Generative Adversarial Networks for Stain Normalisation in Histopathology
Jack Breen, Kieran Zucker, Katie Allen, Nishant Ravikumar, Nicolas M., Orsi

TL;DR
This paper reviews the use of generative adversarial networks (GANs) for stain normalisation in digital pathology, highlighting their advantages, challenges, and the ongoing search for the most effective approach to improve AI model robustness.
Contribution
It provides a comprehensive overview of GAN-based stain normalisation techniques and discusses their comparative performance and computational demands.
Findings
GAN methods generally outperform non-GAN approaches
No single method is best; performance varies by scenario
GANs require higher computational resources
Abstract
The rapid growth of digital pathology in recent years has provided an ideal opportunity for the development of artificial intelligence-based tools to improve the accuracy and efficiency of clinical diagnoses.
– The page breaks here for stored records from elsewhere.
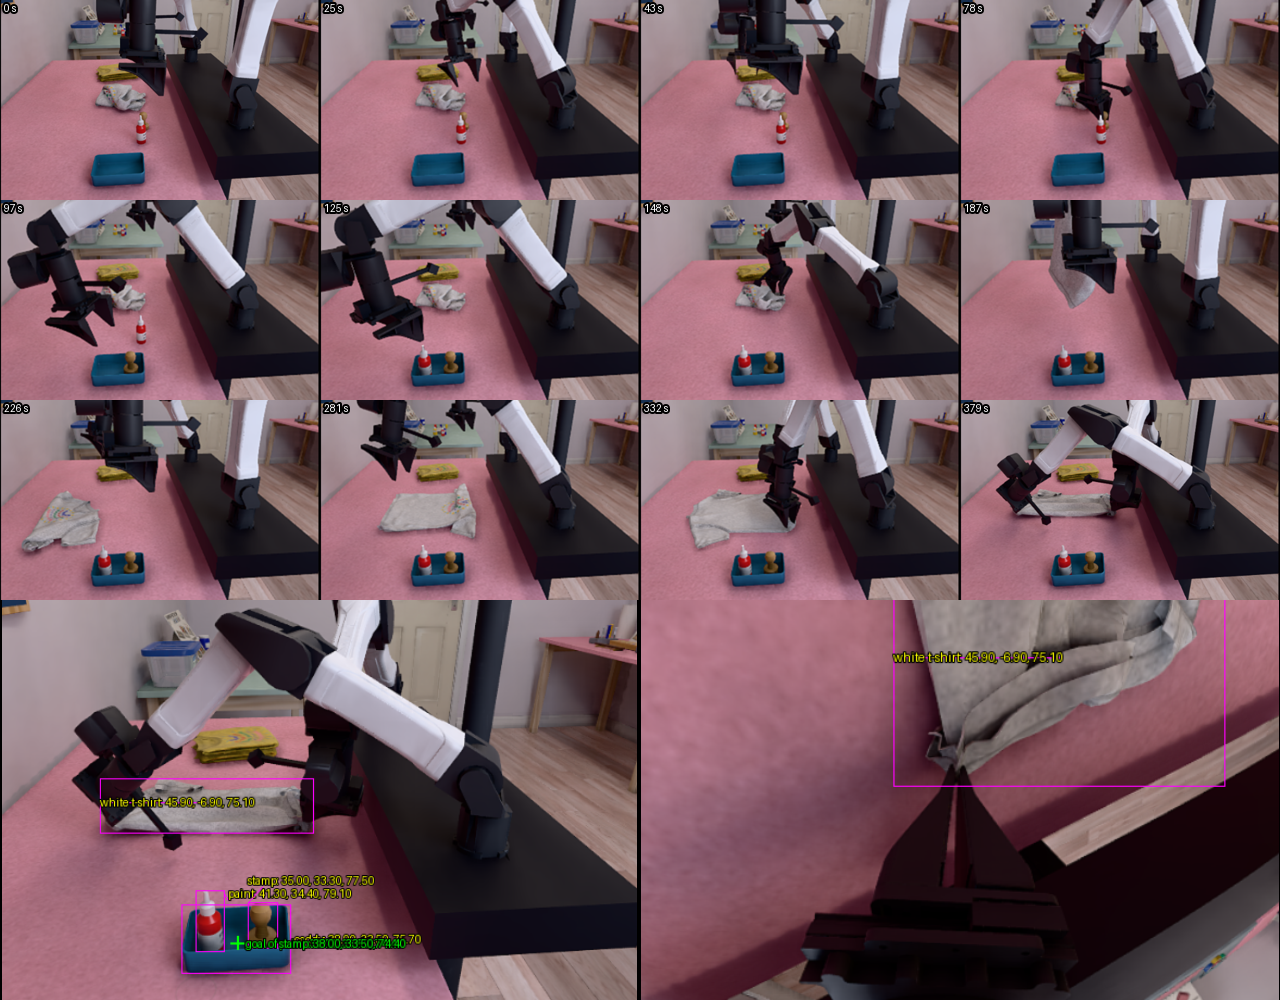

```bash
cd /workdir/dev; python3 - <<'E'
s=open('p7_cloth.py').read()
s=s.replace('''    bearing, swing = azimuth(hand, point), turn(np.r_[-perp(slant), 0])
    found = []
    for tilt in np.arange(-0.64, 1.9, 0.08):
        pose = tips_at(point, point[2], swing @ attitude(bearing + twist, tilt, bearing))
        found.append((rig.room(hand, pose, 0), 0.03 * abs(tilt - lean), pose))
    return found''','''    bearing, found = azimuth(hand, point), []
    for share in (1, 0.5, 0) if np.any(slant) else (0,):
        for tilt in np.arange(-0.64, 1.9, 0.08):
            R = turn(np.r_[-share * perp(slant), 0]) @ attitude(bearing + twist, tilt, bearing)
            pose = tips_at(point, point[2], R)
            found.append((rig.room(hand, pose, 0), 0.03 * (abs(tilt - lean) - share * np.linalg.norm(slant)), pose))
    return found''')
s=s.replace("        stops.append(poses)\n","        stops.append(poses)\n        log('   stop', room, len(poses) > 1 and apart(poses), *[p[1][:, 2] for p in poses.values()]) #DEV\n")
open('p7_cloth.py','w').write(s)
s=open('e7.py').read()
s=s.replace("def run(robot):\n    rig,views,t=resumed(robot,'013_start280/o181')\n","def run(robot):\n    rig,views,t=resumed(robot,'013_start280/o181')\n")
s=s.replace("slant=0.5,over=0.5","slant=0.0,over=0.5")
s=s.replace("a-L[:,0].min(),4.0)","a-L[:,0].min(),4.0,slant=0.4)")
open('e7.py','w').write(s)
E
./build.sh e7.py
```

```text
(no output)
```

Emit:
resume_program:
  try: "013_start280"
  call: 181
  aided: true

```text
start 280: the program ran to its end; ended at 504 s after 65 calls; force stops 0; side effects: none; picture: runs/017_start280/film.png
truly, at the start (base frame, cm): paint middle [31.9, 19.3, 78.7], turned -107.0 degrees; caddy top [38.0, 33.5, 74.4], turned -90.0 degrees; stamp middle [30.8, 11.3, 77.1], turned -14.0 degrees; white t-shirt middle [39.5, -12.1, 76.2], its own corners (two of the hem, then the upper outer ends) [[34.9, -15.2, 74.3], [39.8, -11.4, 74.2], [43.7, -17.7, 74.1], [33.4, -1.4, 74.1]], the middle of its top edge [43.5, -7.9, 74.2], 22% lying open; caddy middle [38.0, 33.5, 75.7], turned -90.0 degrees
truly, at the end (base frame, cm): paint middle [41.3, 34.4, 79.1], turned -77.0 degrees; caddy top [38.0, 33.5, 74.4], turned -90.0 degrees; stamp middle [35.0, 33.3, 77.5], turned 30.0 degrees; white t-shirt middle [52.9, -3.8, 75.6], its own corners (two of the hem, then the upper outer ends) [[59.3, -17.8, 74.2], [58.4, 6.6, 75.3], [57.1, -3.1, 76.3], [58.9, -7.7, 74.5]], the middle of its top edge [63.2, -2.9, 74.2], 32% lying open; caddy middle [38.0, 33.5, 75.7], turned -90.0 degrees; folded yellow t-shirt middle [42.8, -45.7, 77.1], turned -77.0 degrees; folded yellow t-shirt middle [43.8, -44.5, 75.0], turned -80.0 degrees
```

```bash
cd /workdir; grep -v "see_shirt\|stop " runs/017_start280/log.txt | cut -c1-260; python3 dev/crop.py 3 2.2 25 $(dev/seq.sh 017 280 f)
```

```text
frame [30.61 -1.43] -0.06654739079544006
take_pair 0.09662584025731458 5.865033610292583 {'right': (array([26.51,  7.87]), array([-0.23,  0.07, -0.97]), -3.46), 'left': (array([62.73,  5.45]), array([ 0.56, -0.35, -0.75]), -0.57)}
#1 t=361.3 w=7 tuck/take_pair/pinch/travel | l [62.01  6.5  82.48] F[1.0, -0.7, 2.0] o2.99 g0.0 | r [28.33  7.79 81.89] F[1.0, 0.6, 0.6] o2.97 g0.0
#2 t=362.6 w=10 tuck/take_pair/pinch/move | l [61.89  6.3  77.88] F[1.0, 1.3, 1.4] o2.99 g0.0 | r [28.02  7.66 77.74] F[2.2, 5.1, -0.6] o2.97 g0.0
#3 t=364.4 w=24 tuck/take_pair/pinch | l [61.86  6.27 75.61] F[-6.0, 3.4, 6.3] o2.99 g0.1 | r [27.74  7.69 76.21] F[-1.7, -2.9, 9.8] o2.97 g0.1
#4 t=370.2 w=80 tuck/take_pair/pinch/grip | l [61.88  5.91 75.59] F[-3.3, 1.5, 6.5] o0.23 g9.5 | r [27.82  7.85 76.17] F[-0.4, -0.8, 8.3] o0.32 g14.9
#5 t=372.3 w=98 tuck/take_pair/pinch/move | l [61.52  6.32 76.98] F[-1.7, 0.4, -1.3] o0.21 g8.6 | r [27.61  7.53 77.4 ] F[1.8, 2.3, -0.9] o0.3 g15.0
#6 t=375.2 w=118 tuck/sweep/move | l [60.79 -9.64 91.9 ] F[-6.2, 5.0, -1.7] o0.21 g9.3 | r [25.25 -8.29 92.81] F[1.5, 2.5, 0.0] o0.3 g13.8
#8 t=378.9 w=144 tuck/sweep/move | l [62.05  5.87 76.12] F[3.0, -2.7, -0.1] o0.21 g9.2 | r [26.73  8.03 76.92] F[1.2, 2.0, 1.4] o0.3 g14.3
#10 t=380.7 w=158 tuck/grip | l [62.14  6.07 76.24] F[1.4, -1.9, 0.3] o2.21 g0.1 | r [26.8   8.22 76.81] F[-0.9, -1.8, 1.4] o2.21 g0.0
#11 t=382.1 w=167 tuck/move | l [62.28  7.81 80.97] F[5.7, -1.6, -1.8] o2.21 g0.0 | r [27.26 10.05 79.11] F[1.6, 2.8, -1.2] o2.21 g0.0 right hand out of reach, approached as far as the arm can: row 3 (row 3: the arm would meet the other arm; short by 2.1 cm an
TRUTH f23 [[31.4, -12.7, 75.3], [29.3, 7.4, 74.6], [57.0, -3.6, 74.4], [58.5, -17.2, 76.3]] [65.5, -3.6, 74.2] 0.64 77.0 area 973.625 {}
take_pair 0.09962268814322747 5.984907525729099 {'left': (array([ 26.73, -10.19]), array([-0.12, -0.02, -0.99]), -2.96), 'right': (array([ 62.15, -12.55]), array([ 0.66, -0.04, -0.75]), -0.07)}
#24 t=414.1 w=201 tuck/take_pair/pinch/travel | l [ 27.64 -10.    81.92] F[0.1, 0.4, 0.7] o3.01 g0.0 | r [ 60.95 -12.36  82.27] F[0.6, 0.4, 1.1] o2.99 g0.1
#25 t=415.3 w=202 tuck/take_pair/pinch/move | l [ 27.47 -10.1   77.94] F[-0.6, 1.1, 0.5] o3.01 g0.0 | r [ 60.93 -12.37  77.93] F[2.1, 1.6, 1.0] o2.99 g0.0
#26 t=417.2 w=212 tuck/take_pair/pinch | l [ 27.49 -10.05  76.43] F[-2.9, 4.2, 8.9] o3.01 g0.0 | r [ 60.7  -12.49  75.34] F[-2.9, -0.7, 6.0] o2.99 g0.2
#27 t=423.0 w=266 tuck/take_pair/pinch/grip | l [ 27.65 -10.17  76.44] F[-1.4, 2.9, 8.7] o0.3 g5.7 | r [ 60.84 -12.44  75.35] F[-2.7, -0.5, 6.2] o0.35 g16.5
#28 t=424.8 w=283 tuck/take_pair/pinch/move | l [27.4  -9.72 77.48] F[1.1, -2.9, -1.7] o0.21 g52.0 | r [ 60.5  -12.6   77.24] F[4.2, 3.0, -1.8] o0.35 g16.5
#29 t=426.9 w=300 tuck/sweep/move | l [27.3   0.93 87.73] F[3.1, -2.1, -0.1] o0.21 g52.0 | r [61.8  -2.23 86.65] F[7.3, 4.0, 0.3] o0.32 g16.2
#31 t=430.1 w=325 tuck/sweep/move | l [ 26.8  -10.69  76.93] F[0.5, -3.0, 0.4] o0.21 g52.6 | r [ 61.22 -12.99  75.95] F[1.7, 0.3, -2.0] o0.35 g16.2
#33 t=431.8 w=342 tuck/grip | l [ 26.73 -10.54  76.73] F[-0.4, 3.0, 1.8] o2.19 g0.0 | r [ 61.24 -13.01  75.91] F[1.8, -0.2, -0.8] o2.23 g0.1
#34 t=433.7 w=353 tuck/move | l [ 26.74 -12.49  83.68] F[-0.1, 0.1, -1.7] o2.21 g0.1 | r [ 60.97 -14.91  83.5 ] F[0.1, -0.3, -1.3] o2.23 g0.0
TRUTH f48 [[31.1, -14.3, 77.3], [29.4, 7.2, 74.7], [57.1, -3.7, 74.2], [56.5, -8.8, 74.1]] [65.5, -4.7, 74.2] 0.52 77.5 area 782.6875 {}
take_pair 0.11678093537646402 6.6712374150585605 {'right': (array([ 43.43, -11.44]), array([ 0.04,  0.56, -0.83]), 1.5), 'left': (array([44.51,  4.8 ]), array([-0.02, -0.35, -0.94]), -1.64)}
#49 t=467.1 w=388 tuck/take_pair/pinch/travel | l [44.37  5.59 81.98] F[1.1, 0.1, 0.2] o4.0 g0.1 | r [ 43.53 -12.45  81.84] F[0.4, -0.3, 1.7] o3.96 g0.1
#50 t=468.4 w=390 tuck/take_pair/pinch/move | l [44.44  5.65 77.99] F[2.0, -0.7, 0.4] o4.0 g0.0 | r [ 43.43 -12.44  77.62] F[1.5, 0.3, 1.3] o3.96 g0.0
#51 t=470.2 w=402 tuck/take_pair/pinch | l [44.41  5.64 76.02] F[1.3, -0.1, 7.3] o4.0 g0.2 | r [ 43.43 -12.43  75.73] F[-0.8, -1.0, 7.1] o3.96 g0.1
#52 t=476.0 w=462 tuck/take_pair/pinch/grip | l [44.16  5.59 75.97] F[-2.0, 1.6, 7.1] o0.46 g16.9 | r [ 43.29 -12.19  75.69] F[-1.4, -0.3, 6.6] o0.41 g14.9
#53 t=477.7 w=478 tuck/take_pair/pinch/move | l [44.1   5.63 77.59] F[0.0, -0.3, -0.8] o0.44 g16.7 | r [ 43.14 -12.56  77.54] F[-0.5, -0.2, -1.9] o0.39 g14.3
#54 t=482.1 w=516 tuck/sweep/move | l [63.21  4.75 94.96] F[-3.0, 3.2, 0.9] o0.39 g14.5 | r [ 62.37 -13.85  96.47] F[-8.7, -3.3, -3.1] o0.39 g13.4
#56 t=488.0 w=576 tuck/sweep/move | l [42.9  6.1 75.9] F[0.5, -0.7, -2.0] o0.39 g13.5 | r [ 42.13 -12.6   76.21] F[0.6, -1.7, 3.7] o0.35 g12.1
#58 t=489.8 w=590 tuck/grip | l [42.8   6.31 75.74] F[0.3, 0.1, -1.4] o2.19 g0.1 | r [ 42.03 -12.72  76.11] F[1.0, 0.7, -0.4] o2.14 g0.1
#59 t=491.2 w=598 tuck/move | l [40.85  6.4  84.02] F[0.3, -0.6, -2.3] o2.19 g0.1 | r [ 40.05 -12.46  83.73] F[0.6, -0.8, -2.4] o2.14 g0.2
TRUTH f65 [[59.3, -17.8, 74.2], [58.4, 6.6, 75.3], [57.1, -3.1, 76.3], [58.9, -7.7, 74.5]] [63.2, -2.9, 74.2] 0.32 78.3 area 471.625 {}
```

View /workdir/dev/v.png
One of the significant roadblocks to current research is the high level of visual variability across digital pathology images, causing models to generalise poorly to unseen data. Stain normalisation aims to standardise the visual profile of digital pathology images without changing the structural content of the images. In this chapter, we explore different techniques which have been used for stain normalisation in digital pathology, with a focus on approaches which utilise generative adversarial networks (GANs). Typically, GAN-based methods outperform non-generative approaches but at the cost of much greater computational requirements. However, it is not clear which method is best…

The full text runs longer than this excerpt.